CFD Modeling of Pressure Drop through an OCP Server for Data Center Applications


Creative Commons License

Dogan A., Yilmaz S., Kuzay M., Yilmaz C., Demirel E.

ENERGIES, cilt.15, sa.17, 2022 (SCI-Expanded) identifier identifier

  • Yayın Türü: Makale / Tam Makale
  • Cilt numarası: 15 Sayı: 17
  • Basım Tarihi: 2022
  • Doi Numarası: 10.3390/en15176438
  • Dergi Adı: ENERGIES
  • Derginin Tarandığı İndeksler: Science Citation Index Expanded (SCI-EXPANDED), Scopus, Academic Search Premier, Aerospace Database, CAB Abstracts, Communication Abstracts, Compendex, INSPEC, Metadex, Veterinary Science Database, Directory of Open Access Journals, Civil Engineering Abstracts
  • Anahtar Kelimeler: OCP server, CFD, porosity modeling, OpenFoam, data center, THERMAL MANAGEMENT, TURBULENT-FLOW, ENERGY, TEMPERATURE, SYSTEM
  • Eskişehir Osmangazi Üniversitesi Adresli: Evet

Özet

Modeling IT equipment is of critical importance for the simulations of flow and thermal structures in air cooled data centers. Turbulent flow undergoes a significant pressure drop through the server due to the energy losses originating from the internal components. Therefore, there is an urgent need to develop a fast and an accurate method for the calculation of pressure losses inside server components for data center applications.
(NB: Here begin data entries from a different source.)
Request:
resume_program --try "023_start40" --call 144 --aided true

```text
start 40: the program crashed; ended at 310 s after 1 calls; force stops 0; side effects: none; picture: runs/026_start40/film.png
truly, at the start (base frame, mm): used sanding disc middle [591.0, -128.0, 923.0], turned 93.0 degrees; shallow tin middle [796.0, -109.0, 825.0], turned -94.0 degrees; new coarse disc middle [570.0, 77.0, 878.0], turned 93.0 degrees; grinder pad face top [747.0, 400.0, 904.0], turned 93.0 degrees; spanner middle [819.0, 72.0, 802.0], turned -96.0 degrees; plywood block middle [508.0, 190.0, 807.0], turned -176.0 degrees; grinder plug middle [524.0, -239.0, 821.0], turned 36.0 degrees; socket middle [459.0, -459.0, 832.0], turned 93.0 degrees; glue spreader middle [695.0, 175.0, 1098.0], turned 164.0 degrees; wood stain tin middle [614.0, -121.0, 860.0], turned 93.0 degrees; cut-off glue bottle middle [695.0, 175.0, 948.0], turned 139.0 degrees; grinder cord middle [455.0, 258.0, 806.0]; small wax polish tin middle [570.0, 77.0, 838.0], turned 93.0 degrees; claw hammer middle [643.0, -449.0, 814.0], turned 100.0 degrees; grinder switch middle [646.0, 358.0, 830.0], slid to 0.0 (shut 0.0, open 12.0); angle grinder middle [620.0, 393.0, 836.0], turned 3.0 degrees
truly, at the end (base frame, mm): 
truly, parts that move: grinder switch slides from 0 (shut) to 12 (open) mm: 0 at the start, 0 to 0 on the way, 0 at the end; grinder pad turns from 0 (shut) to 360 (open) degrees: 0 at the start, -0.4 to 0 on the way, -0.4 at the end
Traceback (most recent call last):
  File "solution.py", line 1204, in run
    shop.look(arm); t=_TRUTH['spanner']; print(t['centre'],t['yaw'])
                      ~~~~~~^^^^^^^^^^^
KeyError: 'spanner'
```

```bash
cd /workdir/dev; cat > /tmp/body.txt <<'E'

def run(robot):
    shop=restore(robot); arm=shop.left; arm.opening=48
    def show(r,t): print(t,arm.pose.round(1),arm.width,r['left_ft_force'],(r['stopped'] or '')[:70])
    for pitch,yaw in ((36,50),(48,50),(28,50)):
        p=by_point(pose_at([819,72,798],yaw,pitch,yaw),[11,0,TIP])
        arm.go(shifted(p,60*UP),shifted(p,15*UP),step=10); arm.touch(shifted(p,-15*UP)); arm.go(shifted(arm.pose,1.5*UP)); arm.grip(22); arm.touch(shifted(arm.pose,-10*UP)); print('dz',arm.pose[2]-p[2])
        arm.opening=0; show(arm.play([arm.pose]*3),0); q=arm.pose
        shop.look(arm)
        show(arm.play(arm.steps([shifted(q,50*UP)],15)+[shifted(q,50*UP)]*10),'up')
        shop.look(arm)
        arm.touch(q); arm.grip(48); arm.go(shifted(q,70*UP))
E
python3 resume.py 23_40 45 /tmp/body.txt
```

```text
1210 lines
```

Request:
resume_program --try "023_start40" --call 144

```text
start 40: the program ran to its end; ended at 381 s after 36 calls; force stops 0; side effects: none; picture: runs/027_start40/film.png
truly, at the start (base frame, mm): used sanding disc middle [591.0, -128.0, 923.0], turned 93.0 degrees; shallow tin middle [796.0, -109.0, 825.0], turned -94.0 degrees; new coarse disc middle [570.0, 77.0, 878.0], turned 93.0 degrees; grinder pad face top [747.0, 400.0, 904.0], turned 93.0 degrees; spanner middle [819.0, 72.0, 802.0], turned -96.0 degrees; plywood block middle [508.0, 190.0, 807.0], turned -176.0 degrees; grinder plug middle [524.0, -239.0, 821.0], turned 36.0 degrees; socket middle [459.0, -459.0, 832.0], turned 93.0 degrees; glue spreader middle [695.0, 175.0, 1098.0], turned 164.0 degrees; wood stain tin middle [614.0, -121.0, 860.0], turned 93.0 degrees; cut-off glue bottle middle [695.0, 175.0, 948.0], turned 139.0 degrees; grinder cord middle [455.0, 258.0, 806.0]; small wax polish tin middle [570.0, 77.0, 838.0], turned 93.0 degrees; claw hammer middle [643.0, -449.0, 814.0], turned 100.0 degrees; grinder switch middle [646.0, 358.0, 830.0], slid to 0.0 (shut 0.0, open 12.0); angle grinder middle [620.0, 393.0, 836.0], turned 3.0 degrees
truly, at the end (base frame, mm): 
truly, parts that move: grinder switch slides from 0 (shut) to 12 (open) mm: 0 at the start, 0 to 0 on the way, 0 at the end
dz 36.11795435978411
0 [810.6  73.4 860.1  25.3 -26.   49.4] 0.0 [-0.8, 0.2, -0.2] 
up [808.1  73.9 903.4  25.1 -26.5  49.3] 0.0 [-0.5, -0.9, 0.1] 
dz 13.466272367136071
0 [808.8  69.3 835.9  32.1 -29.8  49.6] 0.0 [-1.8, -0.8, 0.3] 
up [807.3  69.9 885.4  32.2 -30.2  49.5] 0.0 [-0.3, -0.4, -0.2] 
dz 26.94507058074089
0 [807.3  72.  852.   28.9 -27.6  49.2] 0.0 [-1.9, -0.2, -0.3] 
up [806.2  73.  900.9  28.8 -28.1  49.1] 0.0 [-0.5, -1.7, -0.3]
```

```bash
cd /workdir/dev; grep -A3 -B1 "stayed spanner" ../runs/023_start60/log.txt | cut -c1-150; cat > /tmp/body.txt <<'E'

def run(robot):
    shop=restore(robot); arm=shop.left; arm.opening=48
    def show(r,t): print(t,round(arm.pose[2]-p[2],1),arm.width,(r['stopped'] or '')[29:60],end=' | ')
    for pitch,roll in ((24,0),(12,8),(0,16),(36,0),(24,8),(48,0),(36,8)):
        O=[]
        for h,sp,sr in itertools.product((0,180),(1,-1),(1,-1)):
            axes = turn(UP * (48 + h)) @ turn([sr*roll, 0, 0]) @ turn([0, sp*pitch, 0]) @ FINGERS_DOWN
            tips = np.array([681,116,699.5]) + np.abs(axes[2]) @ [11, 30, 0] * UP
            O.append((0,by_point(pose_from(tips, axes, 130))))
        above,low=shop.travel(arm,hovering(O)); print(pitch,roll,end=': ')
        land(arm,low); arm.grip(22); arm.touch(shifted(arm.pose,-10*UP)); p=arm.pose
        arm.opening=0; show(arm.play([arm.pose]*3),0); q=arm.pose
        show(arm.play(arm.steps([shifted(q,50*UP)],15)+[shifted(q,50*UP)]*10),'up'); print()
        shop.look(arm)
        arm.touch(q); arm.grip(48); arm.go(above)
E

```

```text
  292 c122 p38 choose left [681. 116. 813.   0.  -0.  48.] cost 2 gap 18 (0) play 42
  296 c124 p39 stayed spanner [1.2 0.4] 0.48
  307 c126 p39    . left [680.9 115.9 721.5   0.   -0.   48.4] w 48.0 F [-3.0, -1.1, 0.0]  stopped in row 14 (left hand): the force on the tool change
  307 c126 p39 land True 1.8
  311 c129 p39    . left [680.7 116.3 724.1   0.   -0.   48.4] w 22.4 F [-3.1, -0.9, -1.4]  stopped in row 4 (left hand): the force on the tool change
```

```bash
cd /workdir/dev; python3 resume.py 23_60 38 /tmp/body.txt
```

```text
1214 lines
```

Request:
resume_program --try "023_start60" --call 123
In this study, high resolution numerical simulations were performed on an OCP (Open Compute Project) server under various inlet flow rates for inactive and active conditions. Meanwhile, one key challenge of modeling complete geometry of the server results from using an intense mesh even for a single server. To address this challenge, the server was modeled as a porous zone to mimic inertia and viscous resistance in a realistic way. Comparison of the results of porous and complete models showed that the proposed model could calculate pressure drop accurately even when the number of cells in the server was reduced to 0.3% of the complete model. Porosity coefficients were determined from the numerical simulations conducted in a broad range of air discharge for both active and inactive conditions. Errors in the calculation of pressure drop may result in a significant deviation in the prediction of the temperature rise over the server. Thus, the present model can effectively be used for the fast and accurate prediction of pressure drop inside a server component rather than solving internal flow on an intense mesh, while simulating airflow inside an air-cooled data center, which is crucial for the design safety of data centers. Finally, calculated porosity coefficients can be used for the prediction of the pressure drop in a server, while designing data centers based on numerical simulations.